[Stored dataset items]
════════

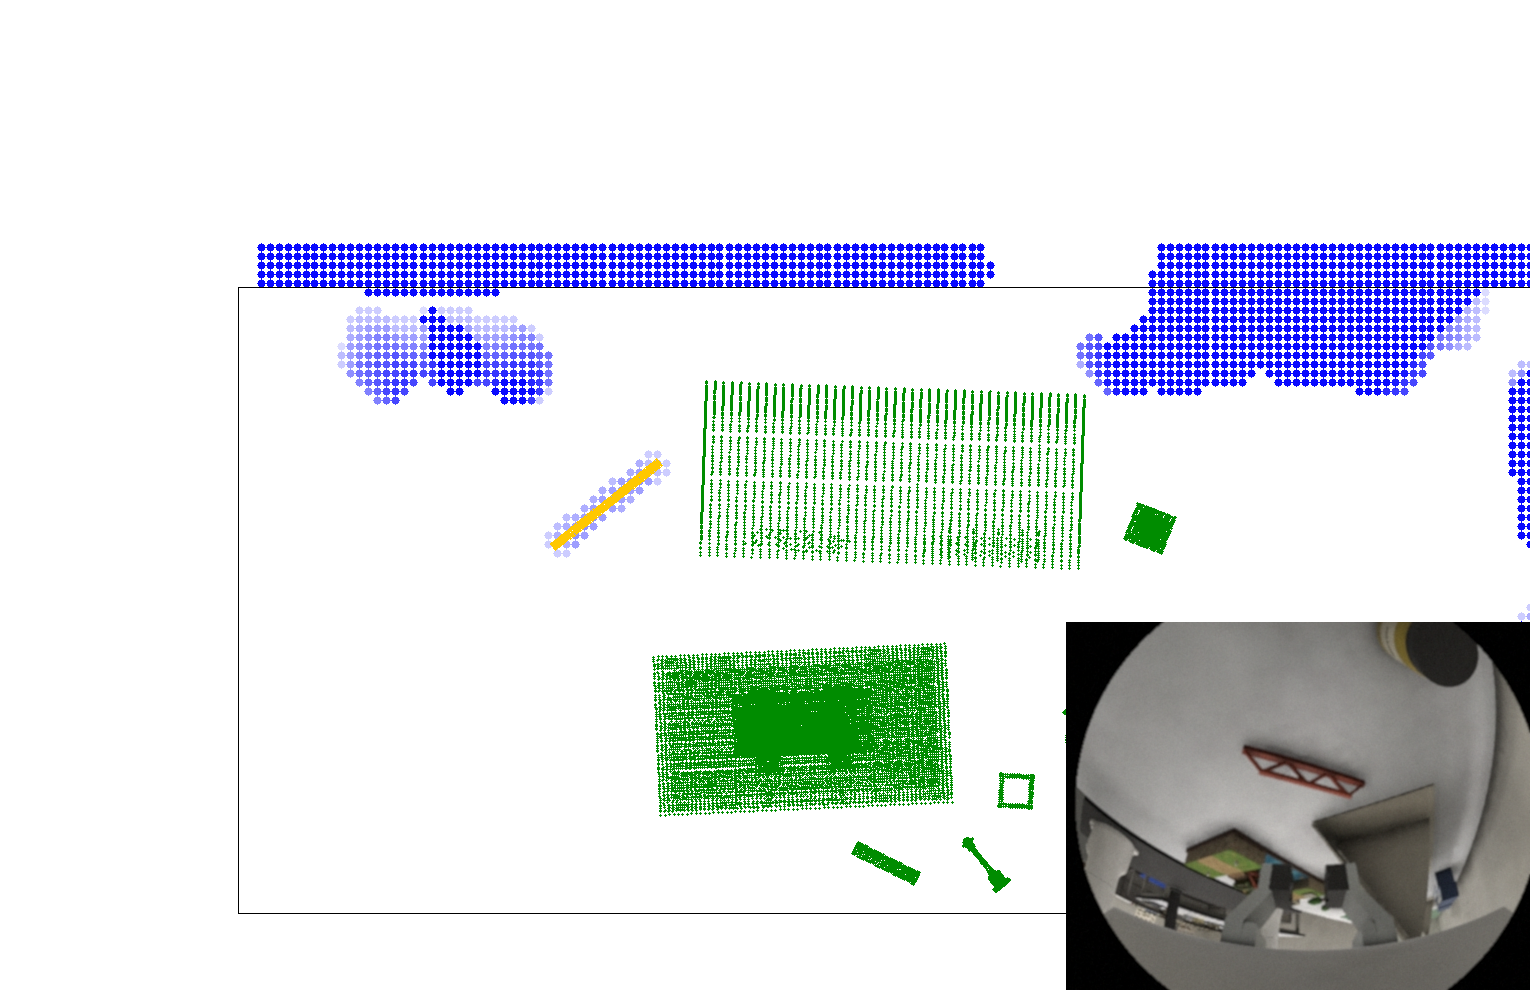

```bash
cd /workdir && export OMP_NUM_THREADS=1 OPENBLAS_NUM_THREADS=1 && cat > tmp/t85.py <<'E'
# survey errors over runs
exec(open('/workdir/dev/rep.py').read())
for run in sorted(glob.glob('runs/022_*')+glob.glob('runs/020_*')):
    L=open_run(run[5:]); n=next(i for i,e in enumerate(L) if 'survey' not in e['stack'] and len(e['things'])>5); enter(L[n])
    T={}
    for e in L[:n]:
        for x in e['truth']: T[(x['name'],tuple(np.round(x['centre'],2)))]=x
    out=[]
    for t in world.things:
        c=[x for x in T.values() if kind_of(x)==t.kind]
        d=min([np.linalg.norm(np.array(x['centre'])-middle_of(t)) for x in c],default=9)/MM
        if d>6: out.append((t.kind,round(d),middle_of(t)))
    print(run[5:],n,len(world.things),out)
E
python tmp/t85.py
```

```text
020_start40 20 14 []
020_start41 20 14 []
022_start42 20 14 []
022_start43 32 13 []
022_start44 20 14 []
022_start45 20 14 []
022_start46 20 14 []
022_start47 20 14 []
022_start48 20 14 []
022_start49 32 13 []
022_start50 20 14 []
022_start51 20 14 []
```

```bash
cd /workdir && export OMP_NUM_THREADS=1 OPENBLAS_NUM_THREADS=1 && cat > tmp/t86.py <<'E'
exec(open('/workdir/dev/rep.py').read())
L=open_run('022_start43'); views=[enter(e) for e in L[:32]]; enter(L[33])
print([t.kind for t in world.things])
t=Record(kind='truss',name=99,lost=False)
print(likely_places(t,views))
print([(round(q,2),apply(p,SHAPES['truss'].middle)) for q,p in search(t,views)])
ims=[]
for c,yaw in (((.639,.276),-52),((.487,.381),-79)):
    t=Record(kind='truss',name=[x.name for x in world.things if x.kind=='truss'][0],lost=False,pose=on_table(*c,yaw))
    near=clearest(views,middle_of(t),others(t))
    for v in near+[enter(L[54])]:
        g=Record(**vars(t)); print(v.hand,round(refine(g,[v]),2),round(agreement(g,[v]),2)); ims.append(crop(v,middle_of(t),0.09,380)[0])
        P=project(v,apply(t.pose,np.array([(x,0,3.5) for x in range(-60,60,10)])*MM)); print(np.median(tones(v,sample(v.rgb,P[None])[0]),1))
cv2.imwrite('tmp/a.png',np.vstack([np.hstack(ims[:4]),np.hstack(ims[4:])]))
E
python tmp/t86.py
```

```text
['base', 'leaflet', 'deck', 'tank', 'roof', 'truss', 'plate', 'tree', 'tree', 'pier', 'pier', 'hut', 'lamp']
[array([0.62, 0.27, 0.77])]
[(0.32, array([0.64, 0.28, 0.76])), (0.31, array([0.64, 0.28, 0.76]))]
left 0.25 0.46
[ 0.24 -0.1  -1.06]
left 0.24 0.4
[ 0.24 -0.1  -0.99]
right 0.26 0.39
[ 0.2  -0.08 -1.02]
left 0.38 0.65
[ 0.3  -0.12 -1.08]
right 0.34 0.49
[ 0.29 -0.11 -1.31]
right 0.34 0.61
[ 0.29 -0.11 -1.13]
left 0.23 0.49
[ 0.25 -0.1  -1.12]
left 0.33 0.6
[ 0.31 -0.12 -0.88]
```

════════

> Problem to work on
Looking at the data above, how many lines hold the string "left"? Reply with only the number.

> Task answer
5